Başkan Ulusu, başta AK Parti Bursa İl Başkanlığı olmak üzere, konuyla yakından ilgilenen Bursa Milletvekillerine ve DSİ Bölge Müdürü'ne teşekkür ederek, sürecin her aşamasında sağlanan desteklerin önemine vurgu yaptı.

"Tarımsal Kalkınma Vizyonumuz Güçlenerek Devam Ediyor"

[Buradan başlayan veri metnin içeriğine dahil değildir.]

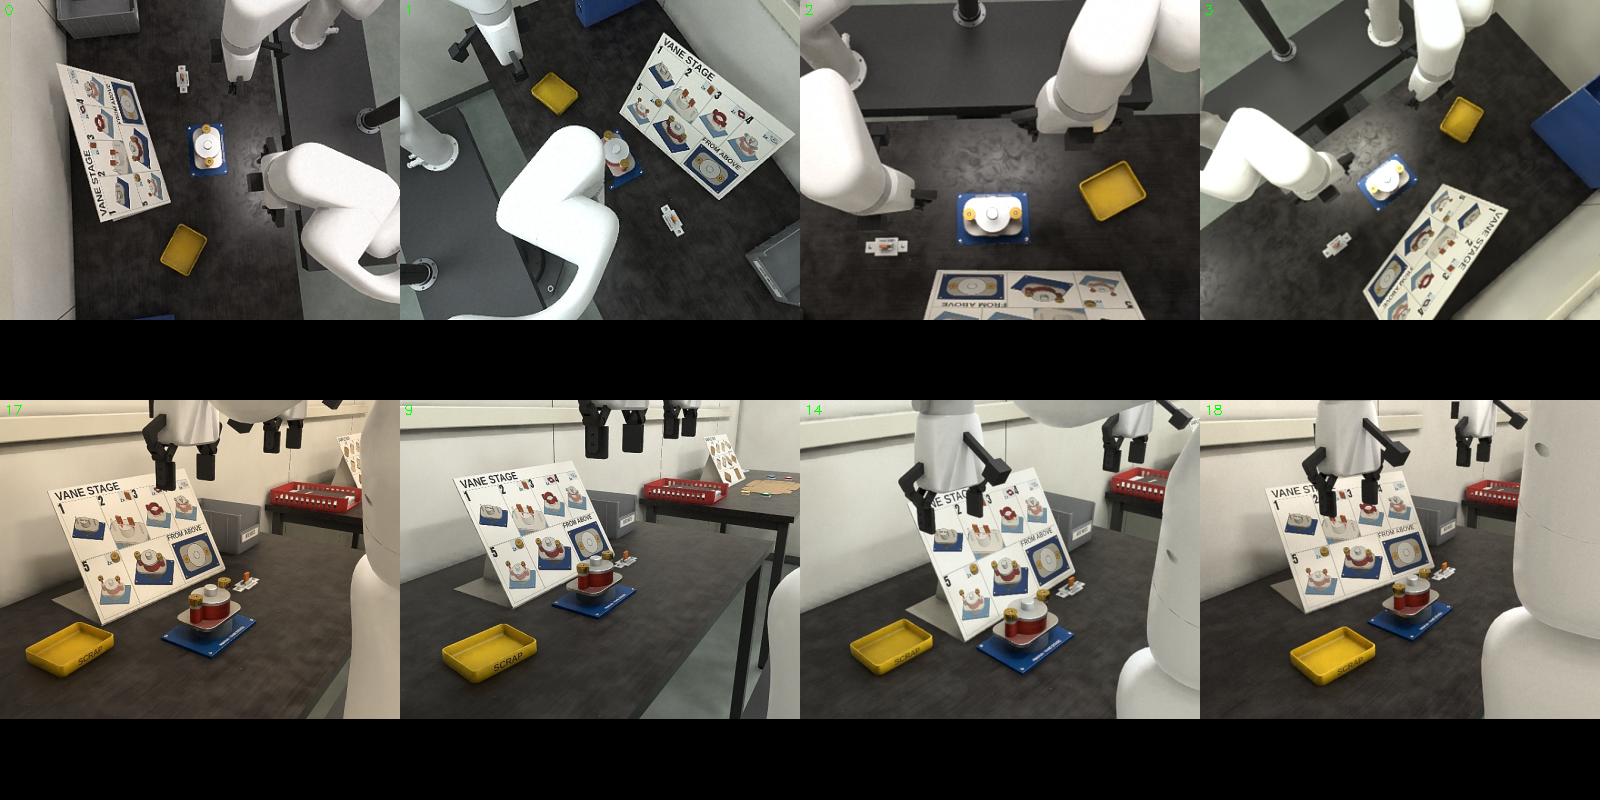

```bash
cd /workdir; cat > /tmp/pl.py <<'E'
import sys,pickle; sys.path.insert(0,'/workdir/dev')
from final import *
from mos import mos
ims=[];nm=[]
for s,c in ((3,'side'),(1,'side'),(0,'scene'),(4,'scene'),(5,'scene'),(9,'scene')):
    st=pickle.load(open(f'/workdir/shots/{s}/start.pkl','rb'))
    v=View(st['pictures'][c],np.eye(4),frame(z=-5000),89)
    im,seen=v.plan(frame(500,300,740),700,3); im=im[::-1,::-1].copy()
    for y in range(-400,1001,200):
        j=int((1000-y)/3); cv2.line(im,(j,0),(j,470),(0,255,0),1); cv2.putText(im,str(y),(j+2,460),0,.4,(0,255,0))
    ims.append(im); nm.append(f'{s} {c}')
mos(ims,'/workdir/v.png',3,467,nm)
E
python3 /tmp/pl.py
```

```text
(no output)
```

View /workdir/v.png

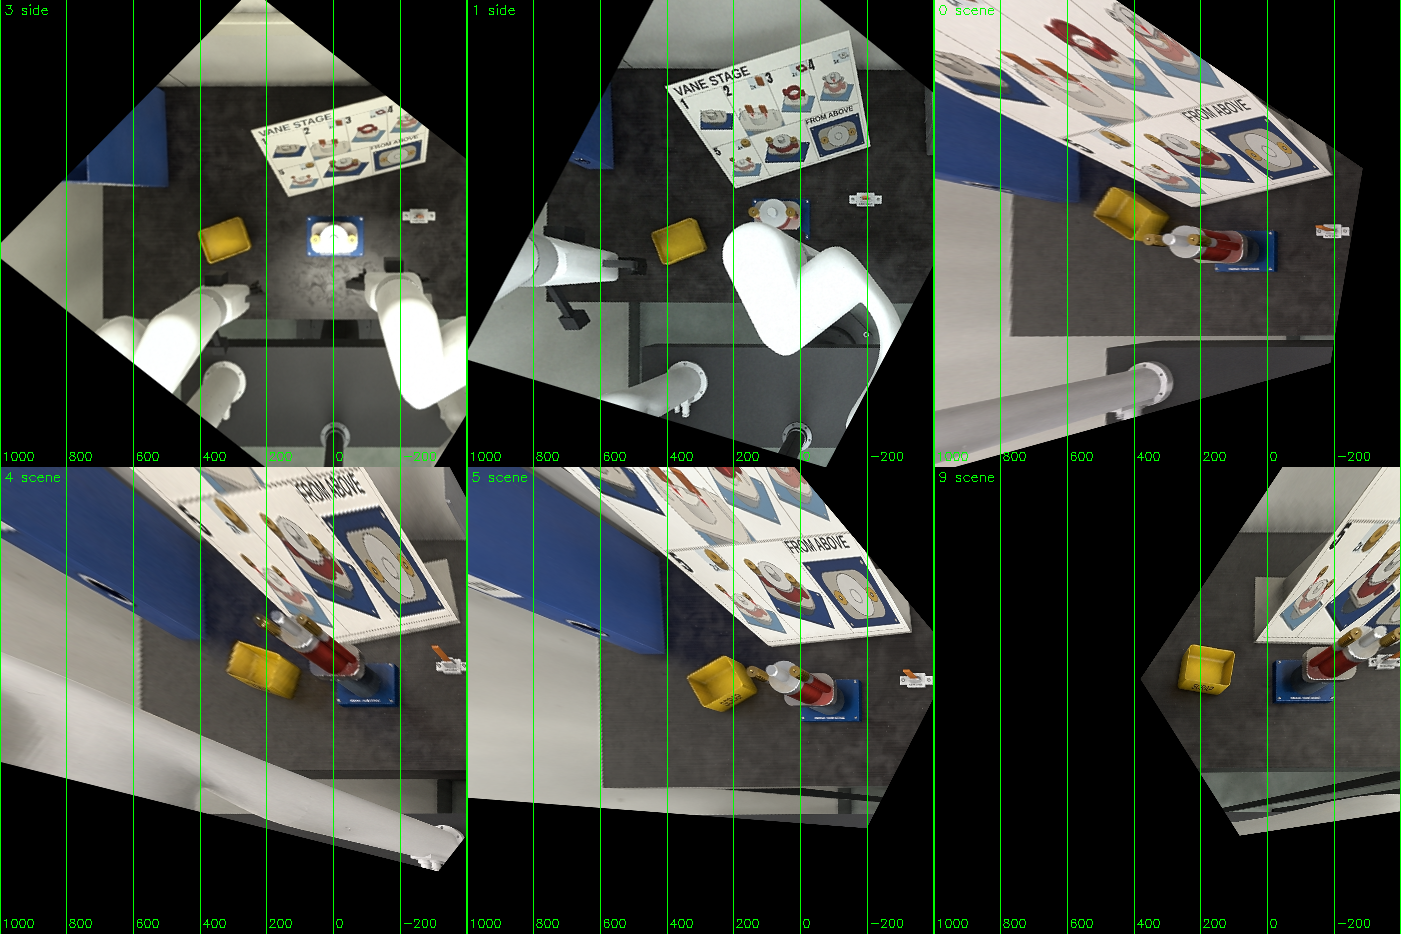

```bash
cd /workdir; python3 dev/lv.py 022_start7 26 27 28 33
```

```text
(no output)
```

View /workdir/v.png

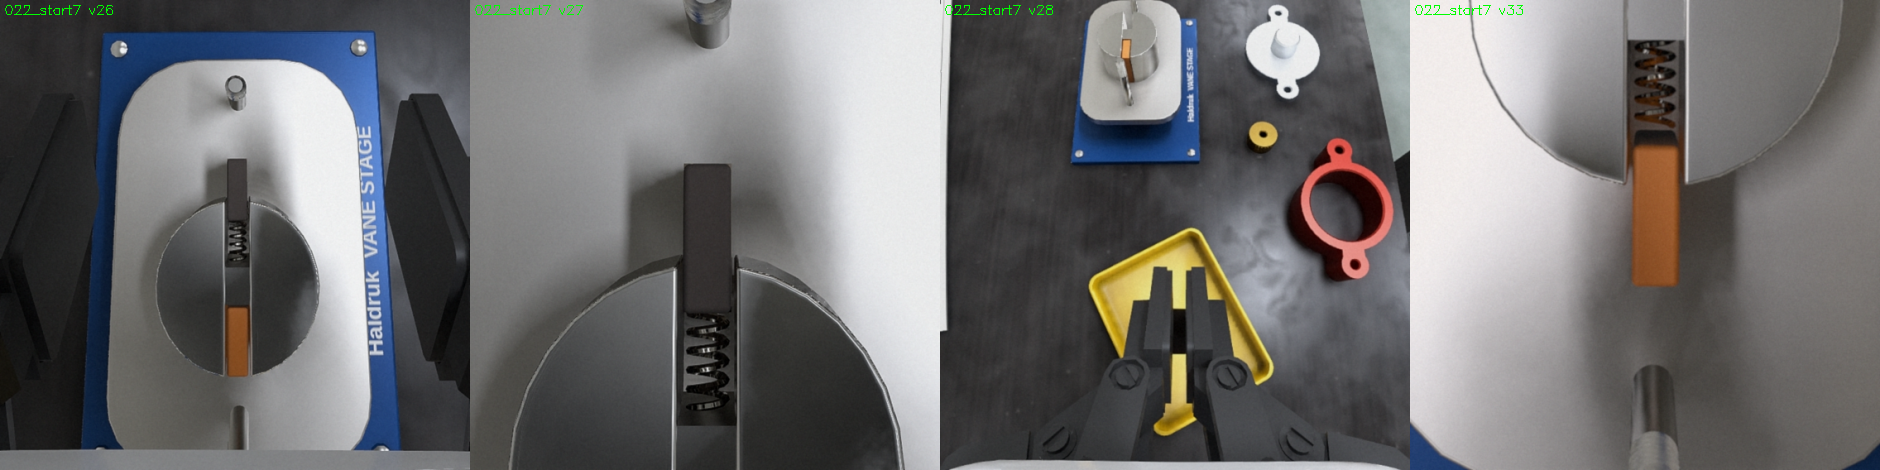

Açıklamasında Türkiye'nin tarımsal kalkınma vizyonuna da değinen Ulusu, sulama projelerinin sadece bugünün değil, gelecek nesillerin de üretim güvencesi olduğunu ifade etti:

 "Cumhurbaşkanımız Sayın Recep Tayyip Erdoğan'ın liderliğinde, ülkemiz genelinde tarıma verilen destek her geçen gün artıyor. Orhangazi'miz de bu vizyonun güçlü bir parçası. Sulama altyapılarını iyileştirerek, çiftçimizin daha az maliyetle, daha çok ve kaliteli üretim yapmasını hedefliyoruz."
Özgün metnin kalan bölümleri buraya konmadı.